University of Exeter, UK.
Eur J Appl Physiol. 2012 Jan;112(1):69-78. doi: 10.1007/s00421-011-1957-5. Epub 2011 Apr 11.
This study tested the effects of low-cadence (60 rev min(-1)) uphill (Int(60)) or high-cadence (100 rev min(-1)) level-ground (Int(100)) interval training on power output (PO) during 20-min uphill (TT(up)) and flat (TT(flat)) time-trials. Eighteen male cyclists ([Formula: see text]: 58.6 ± 5.4 mL min(-1) kg(-1)) were randomly assigned to Int(60), Int(100) or a control group (Con). The interval training comprised two training sessions per week over 4 weeks, which consisted of six bouts of 5 min at the PO corresponding to the respiratory compensation point (RCP).
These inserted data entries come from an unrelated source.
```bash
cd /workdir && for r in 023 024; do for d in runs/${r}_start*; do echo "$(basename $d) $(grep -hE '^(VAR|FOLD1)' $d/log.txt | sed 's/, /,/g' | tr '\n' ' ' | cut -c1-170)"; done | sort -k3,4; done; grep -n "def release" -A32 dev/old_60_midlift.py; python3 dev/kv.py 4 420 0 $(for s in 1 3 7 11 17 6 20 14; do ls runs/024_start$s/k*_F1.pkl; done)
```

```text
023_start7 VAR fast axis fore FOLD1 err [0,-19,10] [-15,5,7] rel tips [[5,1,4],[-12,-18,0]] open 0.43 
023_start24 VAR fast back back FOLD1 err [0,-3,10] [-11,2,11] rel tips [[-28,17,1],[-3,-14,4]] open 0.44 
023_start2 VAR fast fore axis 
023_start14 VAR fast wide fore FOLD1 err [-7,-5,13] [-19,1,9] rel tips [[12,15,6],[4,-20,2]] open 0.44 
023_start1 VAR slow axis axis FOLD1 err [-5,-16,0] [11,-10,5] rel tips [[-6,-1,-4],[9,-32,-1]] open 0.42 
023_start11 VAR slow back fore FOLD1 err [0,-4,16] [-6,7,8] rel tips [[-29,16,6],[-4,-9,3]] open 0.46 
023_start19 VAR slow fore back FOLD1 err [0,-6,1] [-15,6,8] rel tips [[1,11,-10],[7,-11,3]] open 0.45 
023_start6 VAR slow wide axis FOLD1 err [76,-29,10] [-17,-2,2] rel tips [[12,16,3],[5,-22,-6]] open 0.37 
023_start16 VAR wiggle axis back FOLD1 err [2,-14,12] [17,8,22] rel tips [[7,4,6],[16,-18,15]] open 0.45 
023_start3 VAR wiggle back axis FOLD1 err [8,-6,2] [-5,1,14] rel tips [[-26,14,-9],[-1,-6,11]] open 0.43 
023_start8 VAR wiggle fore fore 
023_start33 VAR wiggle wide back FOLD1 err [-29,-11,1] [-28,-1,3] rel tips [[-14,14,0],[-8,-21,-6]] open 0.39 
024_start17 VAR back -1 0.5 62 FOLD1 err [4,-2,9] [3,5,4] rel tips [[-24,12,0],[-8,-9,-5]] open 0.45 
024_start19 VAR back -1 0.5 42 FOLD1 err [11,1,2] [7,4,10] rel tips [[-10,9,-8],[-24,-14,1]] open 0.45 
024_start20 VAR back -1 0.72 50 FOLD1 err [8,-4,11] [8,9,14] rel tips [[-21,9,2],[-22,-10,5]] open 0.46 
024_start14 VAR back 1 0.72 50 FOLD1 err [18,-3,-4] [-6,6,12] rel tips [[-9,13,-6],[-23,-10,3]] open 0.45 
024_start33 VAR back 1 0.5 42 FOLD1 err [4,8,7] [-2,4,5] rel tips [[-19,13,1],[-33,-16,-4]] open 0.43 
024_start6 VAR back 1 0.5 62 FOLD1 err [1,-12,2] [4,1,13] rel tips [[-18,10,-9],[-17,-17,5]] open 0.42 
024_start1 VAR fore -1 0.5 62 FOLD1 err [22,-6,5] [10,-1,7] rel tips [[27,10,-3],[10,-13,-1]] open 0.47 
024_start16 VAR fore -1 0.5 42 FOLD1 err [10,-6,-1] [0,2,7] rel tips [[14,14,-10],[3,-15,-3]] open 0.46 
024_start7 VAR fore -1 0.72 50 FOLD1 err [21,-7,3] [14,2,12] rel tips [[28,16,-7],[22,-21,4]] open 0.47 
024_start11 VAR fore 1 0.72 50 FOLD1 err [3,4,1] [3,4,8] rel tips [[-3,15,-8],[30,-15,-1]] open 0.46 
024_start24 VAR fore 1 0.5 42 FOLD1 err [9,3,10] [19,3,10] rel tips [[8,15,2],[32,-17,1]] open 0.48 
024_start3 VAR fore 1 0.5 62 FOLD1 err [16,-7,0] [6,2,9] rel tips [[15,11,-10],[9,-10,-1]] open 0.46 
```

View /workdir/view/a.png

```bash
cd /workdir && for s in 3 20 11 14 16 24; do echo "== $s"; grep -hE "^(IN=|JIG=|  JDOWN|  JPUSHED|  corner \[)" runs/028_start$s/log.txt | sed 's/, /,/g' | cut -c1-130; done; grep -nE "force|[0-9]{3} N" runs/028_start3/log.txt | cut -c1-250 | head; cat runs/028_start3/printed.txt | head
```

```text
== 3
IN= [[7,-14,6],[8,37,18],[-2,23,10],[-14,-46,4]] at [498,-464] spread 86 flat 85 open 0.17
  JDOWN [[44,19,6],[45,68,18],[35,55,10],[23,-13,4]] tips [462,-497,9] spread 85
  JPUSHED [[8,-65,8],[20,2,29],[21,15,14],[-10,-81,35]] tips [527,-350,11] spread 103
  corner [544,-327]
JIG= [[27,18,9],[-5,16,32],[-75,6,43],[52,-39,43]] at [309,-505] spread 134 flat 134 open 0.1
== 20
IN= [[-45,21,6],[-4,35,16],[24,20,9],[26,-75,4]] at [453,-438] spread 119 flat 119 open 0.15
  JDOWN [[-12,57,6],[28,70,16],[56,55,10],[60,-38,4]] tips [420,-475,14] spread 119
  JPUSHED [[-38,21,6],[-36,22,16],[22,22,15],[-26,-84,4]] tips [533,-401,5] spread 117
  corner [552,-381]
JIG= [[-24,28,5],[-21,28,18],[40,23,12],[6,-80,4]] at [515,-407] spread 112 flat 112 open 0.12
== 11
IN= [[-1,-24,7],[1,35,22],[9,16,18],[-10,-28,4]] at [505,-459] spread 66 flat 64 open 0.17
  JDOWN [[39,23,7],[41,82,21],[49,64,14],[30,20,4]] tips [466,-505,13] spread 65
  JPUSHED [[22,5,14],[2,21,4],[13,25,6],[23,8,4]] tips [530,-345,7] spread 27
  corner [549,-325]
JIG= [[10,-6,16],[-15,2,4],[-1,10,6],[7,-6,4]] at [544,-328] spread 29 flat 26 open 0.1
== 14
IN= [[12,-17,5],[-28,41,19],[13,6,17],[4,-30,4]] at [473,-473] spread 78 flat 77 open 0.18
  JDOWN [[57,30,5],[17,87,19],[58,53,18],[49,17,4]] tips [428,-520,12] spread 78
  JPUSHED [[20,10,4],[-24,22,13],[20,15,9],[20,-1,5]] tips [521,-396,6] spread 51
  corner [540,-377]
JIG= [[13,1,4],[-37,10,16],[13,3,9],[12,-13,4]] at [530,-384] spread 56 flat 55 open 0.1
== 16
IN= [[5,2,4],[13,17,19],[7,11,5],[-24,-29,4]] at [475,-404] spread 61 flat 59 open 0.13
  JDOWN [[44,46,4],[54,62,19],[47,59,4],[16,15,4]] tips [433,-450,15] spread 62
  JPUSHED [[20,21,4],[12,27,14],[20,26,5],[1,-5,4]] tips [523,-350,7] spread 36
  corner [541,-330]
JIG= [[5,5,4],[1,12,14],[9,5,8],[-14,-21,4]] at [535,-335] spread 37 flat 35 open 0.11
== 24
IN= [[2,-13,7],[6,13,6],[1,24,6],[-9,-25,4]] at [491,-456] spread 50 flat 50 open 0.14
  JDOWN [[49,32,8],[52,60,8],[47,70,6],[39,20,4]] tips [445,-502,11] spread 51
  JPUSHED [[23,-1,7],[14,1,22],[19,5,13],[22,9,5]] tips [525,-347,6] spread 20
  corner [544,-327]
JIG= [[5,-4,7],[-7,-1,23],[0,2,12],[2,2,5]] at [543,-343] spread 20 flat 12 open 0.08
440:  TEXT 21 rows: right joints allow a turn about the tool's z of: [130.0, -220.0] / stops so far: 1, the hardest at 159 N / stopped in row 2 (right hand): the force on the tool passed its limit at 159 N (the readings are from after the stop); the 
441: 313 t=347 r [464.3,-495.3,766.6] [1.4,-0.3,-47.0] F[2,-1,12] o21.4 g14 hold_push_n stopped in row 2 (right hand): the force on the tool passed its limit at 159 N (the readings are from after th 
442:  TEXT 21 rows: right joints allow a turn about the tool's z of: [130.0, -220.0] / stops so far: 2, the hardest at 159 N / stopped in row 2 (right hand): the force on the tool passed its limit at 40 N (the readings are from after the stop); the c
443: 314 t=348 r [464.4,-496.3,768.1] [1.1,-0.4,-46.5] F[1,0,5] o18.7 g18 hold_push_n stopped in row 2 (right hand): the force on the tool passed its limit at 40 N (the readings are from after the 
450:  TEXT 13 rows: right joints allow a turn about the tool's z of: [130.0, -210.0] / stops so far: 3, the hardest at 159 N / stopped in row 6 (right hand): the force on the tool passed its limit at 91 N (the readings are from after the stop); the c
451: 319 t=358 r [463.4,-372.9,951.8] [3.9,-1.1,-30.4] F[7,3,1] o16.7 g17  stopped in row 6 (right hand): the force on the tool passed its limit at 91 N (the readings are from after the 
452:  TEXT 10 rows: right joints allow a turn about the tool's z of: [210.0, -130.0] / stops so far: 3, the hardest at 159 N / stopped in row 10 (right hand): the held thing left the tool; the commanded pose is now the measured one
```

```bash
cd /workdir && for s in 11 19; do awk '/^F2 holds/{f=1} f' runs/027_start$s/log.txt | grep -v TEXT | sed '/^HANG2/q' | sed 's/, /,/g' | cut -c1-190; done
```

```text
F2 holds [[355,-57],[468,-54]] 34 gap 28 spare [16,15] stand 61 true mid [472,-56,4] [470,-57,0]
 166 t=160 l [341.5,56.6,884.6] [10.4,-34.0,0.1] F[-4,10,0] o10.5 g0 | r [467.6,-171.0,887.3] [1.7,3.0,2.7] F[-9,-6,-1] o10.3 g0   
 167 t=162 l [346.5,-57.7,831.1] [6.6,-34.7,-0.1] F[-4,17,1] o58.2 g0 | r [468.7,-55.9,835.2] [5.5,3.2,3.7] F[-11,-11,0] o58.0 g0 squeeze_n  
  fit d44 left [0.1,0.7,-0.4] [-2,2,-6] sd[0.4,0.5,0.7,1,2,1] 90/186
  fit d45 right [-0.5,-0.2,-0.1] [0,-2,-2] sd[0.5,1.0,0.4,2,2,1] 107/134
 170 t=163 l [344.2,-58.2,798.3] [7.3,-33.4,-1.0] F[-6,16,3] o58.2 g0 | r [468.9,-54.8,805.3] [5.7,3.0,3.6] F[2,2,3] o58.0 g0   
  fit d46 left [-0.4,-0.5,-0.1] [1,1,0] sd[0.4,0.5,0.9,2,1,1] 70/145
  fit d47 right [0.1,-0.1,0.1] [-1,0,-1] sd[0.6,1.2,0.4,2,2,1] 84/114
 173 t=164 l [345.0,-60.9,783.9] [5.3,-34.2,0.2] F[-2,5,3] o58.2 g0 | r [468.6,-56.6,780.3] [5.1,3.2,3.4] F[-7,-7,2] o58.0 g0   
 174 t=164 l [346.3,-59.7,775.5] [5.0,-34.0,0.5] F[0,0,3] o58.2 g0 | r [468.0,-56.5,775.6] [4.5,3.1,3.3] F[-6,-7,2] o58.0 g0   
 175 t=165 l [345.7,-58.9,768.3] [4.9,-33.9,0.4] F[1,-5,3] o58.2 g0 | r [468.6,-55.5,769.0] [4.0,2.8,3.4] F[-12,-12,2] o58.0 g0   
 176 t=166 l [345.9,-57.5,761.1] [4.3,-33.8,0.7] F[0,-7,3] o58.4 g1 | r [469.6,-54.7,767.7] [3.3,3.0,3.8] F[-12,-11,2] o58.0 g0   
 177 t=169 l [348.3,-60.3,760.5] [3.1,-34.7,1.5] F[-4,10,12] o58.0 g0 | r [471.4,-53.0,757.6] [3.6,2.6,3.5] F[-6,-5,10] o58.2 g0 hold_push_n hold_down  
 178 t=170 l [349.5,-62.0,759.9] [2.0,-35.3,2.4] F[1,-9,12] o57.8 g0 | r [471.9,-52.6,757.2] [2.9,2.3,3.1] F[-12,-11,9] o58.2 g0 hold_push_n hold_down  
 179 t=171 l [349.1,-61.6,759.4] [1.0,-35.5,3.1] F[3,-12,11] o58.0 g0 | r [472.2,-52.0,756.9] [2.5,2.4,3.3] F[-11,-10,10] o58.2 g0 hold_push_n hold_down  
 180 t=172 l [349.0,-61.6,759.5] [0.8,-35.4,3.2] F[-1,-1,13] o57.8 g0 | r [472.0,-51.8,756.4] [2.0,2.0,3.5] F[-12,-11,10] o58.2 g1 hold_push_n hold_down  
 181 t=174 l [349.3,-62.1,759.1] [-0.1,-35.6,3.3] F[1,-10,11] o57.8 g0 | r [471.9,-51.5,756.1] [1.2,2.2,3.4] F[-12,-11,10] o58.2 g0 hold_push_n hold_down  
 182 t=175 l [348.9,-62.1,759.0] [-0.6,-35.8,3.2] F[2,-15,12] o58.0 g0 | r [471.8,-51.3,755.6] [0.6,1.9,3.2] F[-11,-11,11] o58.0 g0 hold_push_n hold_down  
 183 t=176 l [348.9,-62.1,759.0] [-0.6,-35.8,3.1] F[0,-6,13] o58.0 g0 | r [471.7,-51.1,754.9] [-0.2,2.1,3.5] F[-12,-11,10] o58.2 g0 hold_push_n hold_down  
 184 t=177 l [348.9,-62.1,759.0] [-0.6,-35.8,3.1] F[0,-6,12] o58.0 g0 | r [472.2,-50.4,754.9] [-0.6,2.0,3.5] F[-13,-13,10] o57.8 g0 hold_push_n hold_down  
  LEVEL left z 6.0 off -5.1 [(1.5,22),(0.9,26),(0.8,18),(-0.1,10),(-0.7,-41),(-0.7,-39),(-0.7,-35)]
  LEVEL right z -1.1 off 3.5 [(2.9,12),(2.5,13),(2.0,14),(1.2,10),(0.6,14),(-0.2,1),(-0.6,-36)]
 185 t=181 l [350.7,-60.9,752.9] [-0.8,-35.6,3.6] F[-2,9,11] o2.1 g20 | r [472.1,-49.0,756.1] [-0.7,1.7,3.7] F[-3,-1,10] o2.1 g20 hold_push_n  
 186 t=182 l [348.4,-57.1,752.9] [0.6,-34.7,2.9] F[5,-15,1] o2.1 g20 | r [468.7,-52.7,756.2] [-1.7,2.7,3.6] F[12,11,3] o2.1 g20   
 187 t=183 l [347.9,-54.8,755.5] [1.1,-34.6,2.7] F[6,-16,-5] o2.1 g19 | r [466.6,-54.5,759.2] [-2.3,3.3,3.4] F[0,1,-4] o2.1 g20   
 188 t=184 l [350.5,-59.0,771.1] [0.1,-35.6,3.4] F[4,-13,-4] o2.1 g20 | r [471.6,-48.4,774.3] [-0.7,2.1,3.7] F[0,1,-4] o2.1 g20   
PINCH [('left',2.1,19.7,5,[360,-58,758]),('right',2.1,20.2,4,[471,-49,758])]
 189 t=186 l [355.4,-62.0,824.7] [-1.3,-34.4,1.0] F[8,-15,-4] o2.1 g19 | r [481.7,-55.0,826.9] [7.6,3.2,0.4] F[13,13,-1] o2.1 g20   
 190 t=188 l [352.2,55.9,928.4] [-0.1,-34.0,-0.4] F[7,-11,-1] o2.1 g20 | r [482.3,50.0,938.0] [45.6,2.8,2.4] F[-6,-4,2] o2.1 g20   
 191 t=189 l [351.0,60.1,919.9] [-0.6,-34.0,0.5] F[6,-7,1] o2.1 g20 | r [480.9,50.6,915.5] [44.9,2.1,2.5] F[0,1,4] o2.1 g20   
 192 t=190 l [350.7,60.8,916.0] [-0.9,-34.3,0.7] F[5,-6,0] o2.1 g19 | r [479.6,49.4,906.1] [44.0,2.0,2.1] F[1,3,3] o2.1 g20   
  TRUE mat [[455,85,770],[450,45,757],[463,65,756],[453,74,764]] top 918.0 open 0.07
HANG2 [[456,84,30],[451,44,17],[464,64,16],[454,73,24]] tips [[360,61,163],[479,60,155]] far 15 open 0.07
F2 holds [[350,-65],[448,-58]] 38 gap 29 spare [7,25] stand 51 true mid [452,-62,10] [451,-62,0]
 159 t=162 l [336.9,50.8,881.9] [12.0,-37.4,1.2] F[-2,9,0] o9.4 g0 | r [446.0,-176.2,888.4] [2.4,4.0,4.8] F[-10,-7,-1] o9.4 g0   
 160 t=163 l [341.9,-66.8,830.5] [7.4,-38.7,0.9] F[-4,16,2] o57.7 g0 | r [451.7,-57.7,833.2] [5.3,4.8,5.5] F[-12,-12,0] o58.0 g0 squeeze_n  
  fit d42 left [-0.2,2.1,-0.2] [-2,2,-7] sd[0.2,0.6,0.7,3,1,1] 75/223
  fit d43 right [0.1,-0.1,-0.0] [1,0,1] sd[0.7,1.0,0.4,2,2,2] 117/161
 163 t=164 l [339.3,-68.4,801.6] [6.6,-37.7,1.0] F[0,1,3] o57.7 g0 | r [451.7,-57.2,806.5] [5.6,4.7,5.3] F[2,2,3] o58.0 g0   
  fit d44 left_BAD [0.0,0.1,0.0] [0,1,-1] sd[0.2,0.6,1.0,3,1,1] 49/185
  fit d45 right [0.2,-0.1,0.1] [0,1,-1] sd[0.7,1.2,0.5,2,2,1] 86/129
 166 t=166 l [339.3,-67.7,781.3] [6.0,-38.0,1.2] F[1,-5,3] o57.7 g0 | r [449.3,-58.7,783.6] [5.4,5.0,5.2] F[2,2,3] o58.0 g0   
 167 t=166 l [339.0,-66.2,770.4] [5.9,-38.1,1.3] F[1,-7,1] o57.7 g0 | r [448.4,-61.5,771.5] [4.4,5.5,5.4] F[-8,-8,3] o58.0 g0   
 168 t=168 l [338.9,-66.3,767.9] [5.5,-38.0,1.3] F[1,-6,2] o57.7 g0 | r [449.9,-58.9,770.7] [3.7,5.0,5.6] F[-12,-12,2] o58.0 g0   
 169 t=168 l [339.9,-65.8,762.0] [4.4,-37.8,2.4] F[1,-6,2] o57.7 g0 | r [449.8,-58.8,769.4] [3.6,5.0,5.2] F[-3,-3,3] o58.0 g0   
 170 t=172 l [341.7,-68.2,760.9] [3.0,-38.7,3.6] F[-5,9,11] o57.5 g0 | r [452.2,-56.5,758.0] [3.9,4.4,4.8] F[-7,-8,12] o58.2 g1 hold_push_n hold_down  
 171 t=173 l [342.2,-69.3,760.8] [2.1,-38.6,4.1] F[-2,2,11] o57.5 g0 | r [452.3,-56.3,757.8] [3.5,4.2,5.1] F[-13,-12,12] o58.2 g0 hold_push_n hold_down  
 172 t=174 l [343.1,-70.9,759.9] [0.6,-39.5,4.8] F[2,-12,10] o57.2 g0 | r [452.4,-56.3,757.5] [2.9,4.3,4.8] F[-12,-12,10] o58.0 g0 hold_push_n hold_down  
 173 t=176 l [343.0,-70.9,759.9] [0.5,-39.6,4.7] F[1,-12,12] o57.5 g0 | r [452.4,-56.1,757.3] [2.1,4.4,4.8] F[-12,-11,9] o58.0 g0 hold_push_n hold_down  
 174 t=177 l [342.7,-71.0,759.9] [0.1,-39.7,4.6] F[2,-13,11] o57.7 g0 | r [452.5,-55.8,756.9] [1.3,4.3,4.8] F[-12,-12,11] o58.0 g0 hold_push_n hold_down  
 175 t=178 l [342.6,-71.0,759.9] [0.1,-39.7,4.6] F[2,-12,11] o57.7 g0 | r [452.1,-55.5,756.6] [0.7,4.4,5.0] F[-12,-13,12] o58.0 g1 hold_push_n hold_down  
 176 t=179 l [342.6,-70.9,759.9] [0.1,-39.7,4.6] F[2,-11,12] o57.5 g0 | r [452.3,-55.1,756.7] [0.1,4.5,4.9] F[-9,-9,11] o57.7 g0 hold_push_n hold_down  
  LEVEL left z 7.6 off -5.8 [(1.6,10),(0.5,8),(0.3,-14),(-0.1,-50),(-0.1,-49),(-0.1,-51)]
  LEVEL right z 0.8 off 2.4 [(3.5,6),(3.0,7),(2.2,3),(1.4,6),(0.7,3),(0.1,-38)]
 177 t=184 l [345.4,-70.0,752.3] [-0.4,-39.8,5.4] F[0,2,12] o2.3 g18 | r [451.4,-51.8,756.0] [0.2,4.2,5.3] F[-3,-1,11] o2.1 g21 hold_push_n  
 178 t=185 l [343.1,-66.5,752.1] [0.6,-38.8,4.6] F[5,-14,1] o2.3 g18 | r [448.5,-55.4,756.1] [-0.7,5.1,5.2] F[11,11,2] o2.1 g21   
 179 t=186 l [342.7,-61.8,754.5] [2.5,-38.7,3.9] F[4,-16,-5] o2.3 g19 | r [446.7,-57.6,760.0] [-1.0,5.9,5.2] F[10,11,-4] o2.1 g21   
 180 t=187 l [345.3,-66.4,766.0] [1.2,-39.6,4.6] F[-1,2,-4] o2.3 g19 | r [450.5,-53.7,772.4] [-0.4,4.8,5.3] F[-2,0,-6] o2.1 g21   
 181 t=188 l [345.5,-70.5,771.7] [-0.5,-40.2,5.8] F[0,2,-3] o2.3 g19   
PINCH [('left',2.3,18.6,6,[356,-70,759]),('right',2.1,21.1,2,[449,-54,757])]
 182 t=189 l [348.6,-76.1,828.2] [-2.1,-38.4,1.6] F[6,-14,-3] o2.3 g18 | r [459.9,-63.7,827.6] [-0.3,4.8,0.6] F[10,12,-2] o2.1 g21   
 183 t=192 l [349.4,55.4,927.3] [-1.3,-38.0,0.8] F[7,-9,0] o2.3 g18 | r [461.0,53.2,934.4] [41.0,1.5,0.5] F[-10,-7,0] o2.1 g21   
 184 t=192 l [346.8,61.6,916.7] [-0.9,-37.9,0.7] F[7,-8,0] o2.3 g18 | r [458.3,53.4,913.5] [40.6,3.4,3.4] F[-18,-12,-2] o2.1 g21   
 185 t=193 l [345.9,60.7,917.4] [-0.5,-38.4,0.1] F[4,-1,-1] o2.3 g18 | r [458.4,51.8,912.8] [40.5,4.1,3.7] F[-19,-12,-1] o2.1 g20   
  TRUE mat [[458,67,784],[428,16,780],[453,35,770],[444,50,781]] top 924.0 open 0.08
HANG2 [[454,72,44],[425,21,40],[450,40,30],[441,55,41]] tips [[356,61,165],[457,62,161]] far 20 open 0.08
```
For the control group, no interval training was conducted. A two-factor ANOVA revealed significant increases on performance measures obtained from a laboratory-graded exercise test (GXT) (P (max): 2.8 ± 3.0%; p < 0.01; PO and [Formula: see text] at RCP: 3.6 ± 6.3% and 4.7 ± 8.2%, respectively; p < 0.05; and [Formula: see text] at ventilatory threshold: 4.9 ± 5.6%; p < 0.01), with no significant group effects. Significant interactions between group and uphill and flat time-trial, pre- versus post-training on PO were observed (p < 0.05). Int(60) increased PO during both TT(up) (4.4 ± 5.3%) and TT(flat) (1.5 ± 4.5%). The changes were -1.3 ± 3.6, 2.6 ± 6.0% for Int(100) and 4.0 ± 4.6%, -3.5 ± 5.4% for Con during TT(up) and TT(flat), respectively. PO was significantly higher during TT(up) than TT(flat) (4.4 ± 6.0; 6.3 ± 5.6%; pre and post-training, respectively; p < 0.001). These findings suggest that higher forces during the low-cadence intervals are potentially beneficial to improve performance. In contrast to the GXT, the time-trials are ecologically valid to detect specific performance adaptations.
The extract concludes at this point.